Detention Sphere costs 1WhiteBlue, Oblivion Ring costs 2White. Oblivion Ring wins hands down for the casting cost as it is significantly easier to cast.
Detention Sphere can target multiples of the same permanent... Oblivion Ring doesn't. Detention Sphere wins but this use case of being able to target multiples is usually rare (the use case does becomes less rare in multiplayer games though where you have more time to cast a 1WhiteBlue card).
Detention Sphere cannot target Detention Sphere... Oblivion Ring can target Oblivion Ring. Oblivion Ring wins for the shenanigans it can create.
Swag_Crow
☆☆☆☆☆ (0.5/5.0) (2 votes)
Strictly worse than Journey to Nowhere.

-Swag_Crow
Havrekjex
☆☆☆☆☆ (0.0/5.0)
Come back in M15 please!
JaxsonBateman
★★★★☆ (4.5/5.0) (1 vote)
You're playing white. You want some extra creature removal, with the potential to get rid of other troublesome permanents. Along comes Oblivion Ring to save the day.

It's not too expensive (though not so cheap that it's an auto-include); it hits everything but lands; and it exiles - the best kind of removal.

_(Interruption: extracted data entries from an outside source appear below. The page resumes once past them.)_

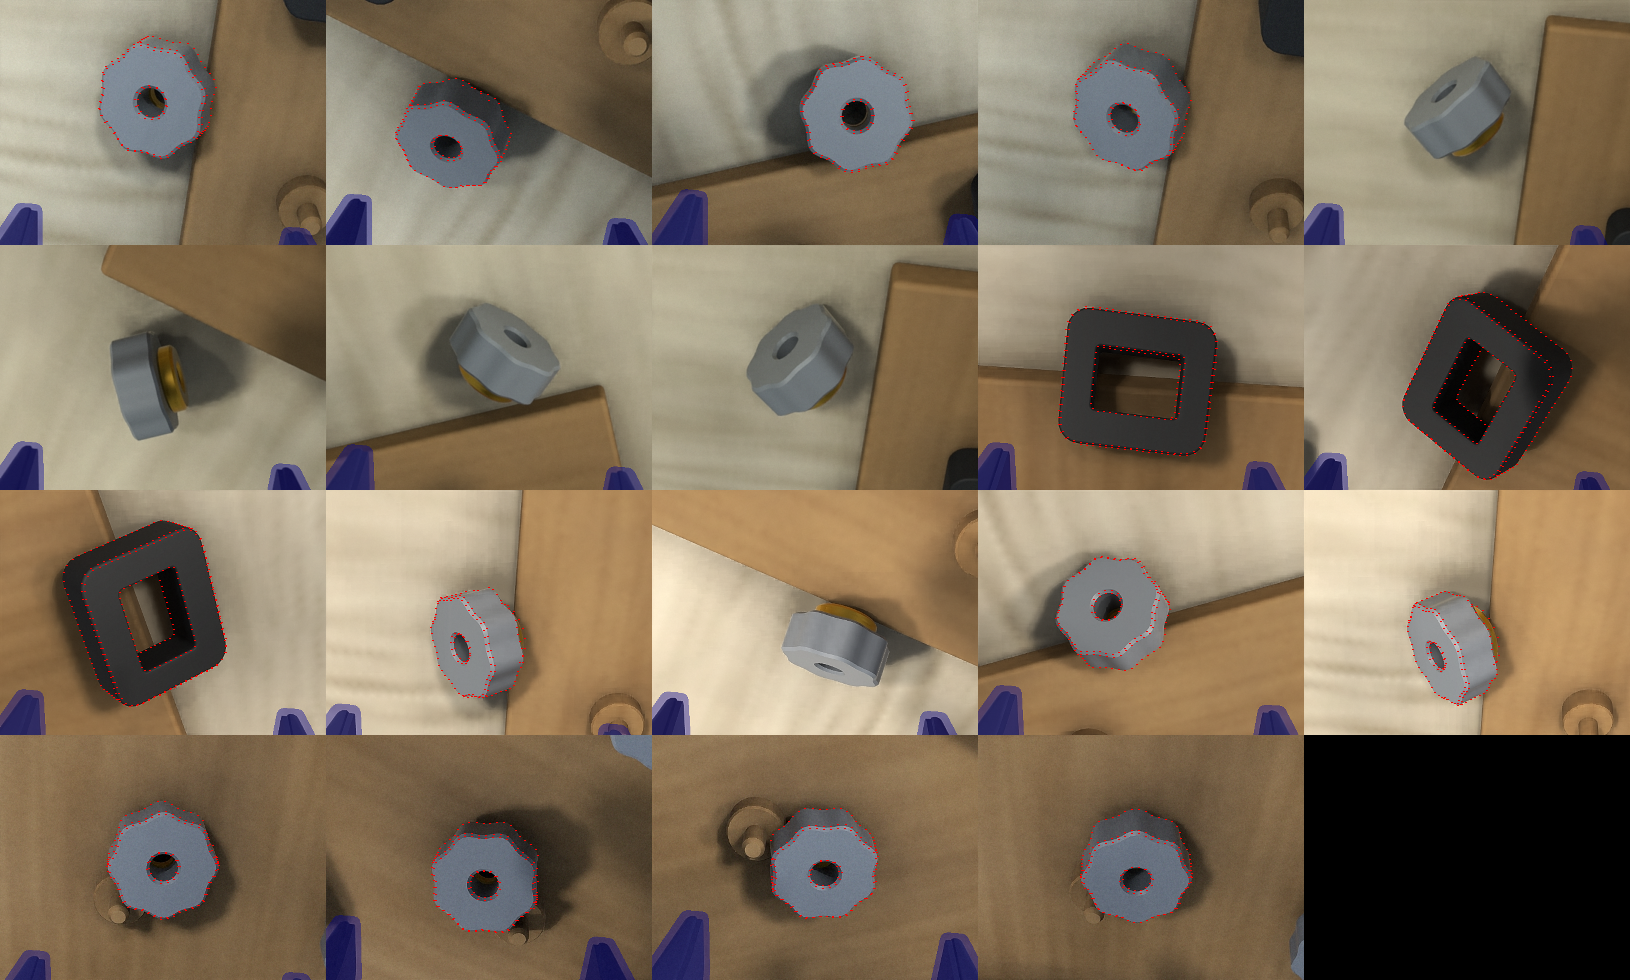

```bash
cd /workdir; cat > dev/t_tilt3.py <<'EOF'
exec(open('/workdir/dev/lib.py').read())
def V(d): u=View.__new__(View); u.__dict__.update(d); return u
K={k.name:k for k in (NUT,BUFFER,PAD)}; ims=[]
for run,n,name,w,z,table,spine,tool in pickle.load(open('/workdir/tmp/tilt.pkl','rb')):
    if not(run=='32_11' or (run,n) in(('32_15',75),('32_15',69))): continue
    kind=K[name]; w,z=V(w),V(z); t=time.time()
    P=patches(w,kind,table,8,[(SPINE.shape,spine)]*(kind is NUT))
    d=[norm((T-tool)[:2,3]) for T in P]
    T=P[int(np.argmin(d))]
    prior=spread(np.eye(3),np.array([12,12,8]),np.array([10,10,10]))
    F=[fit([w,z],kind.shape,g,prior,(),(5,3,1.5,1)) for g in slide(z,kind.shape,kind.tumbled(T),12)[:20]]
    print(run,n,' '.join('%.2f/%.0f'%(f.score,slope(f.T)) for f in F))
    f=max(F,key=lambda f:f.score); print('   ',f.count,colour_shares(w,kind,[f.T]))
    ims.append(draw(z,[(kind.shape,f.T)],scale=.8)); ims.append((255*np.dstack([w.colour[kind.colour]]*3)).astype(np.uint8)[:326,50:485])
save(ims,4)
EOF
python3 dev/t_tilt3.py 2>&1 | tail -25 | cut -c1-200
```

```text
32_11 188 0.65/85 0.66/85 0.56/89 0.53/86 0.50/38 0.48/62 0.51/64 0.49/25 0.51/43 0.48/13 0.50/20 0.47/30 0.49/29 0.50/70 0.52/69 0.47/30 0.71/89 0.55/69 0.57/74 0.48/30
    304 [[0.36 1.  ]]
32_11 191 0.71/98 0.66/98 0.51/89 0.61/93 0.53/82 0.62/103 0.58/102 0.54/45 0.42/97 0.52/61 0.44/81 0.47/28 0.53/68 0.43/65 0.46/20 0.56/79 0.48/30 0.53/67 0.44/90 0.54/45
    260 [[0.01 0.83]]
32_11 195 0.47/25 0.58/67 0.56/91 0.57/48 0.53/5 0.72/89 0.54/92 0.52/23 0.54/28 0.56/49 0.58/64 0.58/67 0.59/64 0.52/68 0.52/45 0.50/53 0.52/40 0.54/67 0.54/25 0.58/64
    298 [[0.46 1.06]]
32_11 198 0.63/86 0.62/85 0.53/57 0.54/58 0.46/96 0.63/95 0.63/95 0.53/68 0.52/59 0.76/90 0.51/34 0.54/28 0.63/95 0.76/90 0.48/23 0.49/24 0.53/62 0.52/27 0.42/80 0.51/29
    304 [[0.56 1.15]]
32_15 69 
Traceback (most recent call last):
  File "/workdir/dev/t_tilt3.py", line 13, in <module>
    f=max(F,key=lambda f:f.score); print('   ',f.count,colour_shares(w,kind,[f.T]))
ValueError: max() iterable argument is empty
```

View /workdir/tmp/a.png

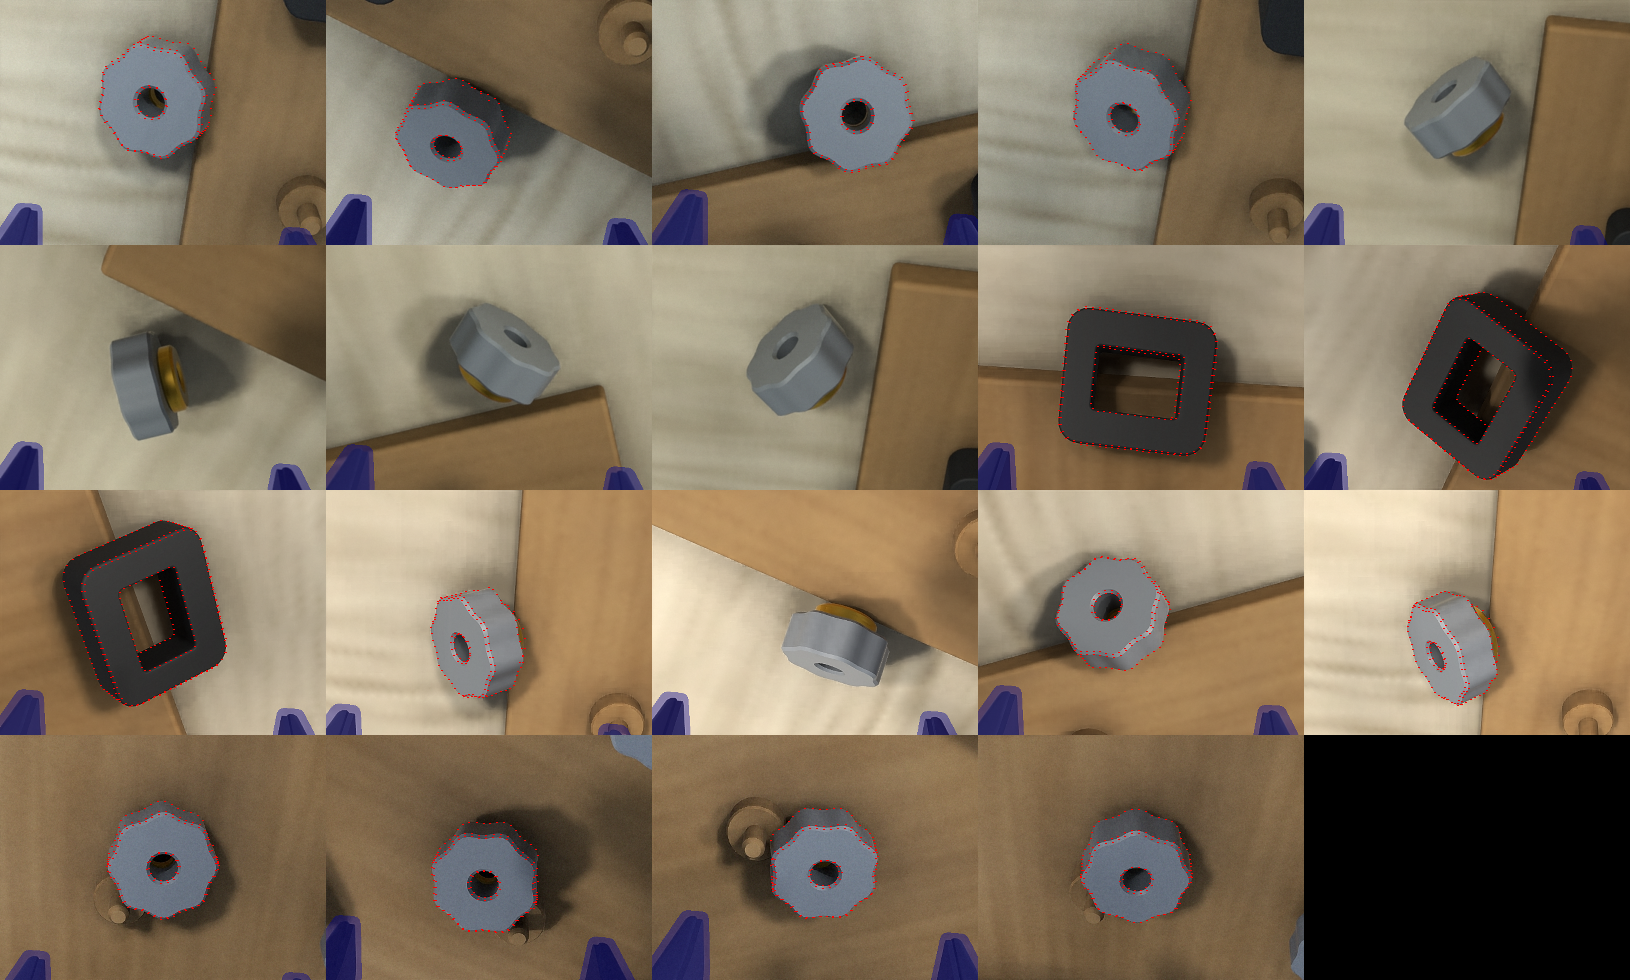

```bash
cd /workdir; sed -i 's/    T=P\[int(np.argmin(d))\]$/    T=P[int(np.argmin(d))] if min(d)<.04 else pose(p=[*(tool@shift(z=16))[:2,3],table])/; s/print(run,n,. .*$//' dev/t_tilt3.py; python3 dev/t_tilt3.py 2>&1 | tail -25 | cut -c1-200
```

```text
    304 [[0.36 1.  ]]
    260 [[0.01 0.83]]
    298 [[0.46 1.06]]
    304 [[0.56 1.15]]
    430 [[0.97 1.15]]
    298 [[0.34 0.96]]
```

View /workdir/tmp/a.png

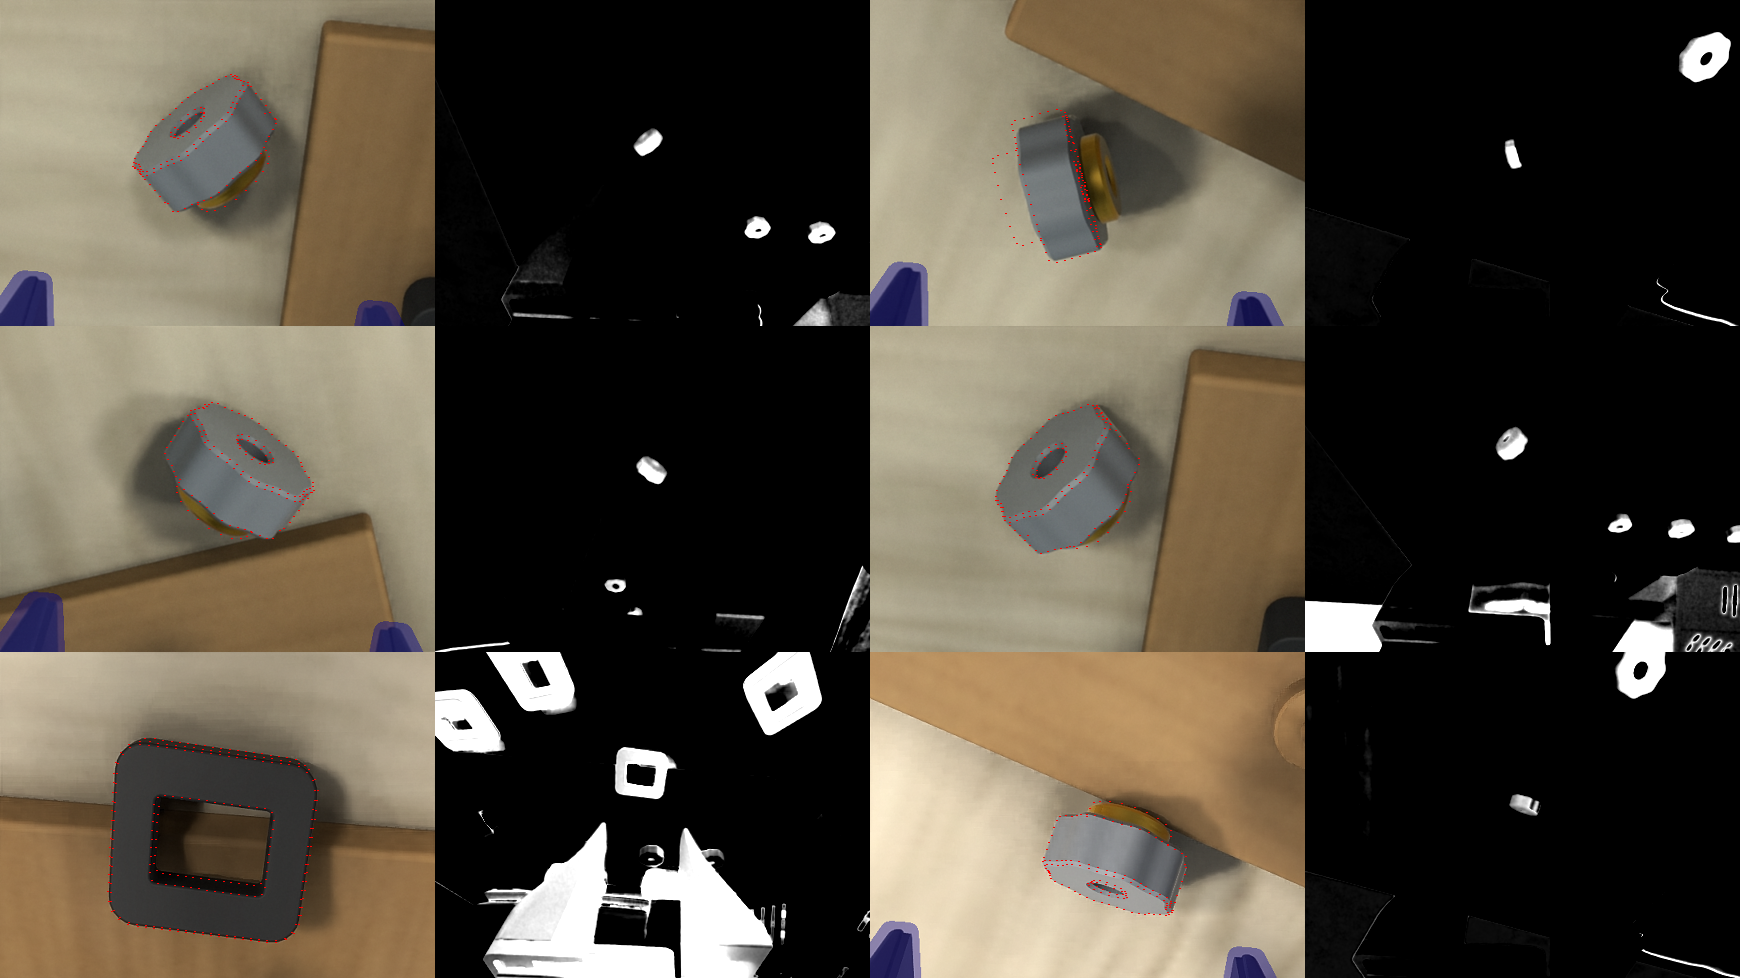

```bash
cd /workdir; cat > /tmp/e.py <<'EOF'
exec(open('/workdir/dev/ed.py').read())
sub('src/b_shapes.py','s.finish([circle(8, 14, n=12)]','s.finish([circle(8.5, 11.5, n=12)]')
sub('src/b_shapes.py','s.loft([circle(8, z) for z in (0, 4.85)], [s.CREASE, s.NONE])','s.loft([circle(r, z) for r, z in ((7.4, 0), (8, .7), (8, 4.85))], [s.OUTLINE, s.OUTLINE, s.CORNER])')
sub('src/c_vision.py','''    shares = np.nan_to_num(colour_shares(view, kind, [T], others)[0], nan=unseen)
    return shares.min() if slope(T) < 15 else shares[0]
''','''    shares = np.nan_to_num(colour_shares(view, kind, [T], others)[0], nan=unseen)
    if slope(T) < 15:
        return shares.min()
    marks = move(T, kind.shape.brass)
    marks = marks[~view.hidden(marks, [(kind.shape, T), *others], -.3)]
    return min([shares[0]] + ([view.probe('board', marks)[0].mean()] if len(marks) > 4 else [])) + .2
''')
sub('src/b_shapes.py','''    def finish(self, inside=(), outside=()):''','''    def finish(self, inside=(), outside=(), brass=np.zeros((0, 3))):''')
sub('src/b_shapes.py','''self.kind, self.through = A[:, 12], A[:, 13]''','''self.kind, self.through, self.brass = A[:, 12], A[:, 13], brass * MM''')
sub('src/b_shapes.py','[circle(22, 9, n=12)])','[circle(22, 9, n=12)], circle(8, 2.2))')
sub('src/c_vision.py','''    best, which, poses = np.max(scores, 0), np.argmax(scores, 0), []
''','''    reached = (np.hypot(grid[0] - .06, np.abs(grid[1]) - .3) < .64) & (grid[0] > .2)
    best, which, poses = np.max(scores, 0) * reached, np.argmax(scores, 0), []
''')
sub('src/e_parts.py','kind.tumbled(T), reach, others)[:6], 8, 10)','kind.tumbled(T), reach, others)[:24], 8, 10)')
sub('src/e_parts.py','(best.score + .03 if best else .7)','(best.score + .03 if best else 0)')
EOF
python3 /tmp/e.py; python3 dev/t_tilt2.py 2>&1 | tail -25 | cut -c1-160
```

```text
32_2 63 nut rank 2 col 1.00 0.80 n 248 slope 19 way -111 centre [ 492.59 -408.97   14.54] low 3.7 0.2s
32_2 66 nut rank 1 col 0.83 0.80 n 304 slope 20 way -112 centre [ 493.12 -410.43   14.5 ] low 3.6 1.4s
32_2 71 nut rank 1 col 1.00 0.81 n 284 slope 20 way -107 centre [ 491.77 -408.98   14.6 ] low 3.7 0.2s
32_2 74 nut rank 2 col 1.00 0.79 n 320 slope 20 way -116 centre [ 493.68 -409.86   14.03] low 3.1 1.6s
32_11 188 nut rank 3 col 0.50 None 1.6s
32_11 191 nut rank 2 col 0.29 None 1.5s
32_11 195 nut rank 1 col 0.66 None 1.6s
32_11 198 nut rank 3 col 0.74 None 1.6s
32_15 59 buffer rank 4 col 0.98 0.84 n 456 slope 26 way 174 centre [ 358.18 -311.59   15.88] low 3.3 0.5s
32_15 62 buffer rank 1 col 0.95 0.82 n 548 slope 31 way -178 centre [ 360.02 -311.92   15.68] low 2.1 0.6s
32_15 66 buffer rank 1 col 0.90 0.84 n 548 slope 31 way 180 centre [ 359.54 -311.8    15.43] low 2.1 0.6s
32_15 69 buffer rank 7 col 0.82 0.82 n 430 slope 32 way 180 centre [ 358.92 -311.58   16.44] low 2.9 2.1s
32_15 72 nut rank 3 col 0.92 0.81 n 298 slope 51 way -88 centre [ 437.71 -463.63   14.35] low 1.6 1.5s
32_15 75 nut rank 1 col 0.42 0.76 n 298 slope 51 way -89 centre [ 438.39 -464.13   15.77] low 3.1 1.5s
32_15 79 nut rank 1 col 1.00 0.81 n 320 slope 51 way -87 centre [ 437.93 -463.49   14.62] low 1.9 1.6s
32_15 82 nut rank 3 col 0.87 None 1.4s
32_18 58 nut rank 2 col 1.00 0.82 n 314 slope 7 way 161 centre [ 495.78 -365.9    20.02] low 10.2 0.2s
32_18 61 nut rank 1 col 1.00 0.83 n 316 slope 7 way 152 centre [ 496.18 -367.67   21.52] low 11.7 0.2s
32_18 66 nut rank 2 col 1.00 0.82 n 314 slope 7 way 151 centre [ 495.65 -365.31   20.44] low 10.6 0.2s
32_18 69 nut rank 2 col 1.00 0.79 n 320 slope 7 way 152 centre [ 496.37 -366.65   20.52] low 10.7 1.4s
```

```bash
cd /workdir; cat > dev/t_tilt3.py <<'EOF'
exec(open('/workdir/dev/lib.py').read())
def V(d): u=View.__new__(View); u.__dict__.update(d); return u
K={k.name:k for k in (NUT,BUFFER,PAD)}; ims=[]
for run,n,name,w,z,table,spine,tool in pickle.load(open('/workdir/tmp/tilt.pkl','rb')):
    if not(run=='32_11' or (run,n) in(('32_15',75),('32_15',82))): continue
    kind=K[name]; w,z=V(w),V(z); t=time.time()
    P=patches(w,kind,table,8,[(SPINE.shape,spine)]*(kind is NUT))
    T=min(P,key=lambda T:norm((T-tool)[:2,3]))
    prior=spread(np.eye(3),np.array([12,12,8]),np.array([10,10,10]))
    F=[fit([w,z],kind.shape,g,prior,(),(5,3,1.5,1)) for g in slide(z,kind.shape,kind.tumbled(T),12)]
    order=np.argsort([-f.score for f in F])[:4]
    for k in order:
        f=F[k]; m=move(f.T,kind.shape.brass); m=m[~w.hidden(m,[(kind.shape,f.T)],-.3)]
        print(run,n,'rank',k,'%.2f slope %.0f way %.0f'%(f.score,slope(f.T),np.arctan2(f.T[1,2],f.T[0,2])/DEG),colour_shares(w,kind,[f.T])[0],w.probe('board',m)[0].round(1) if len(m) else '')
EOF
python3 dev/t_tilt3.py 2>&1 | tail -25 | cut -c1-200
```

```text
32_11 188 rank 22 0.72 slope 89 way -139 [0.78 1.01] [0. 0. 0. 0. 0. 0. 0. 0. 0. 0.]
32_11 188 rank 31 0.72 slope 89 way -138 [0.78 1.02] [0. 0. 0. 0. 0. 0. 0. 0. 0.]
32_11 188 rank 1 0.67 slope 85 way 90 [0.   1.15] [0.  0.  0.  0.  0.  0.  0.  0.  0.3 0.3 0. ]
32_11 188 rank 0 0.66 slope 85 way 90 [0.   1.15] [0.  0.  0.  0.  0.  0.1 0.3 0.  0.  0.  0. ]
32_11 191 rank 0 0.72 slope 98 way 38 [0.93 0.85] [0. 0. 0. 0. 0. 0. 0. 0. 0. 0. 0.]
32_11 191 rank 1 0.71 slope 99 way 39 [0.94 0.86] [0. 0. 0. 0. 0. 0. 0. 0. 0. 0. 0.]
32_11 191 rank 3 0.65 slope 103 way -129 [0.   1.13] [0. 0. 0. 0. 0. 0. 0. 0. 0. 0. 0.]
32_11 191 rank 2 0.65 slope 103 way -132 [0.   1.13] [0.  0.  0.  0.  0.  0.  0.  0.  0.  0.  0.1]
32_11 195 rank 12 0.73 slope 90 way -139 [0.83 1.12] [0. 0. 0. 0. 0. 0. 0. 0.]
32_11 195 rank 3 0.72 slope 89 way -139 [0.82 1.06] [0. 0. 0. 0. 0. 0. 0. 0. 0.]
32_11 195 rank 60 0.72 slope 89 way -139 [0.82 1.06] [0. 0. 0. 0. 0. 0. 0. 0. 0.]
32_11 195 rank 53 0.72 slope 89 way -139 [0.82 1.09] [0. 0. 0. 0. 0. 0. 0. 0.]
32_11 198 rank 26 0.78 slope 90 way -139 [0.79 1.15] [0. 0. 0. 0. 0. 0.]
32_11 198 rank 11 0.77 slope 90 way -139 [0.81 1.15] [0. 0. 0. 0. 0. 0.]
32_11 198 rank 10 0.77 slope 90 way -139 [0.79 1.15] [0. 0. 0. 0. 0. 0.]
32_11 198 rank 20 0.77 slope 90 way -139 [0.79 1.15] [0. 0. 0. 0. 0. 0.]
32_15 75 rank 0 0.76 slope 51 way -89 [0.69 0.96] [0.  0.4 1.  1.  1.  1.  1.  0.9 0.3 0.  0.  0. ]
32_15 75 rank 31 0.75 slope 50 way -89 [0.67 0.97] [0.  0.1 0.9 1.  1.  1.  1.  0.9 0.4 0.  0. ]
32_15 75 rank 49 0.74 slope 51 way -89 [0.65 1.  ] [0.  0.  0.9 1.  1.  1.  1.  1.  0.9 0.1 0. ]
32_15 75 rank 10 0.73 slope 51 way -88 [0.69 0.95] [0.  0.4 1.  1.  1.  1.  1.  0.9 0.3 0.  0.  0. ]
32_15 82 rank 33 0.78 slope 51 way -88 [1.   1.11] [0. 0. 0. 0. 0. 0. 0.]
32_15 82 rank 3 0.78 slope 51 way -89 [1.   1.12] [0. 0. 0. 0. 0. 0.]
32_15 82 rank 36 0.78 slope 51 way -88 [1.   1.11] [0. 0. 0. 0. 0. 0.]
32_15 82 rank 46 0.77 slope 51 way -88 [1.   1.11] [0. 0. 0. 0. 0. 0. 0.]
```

Very lovable. As an additional upside, it can be recurred up by Sun Titan if you happen to have them in your deck (I know it's often the case with me).

In regards to the O-Ring vs Det-Sphere debate, Det-Sphere is arguably better than O-Ring when you can easily account for its multicolor mana cost. Often they'll simply perform the same role, but occasionally you'll get some card advantage out of the equation, which justifies its inclusion. However, Det-Sphere obviously requires a UWx deck. O-Ring doesn't mandate the inclusion of U sources - so it's much more versatile when construction decks.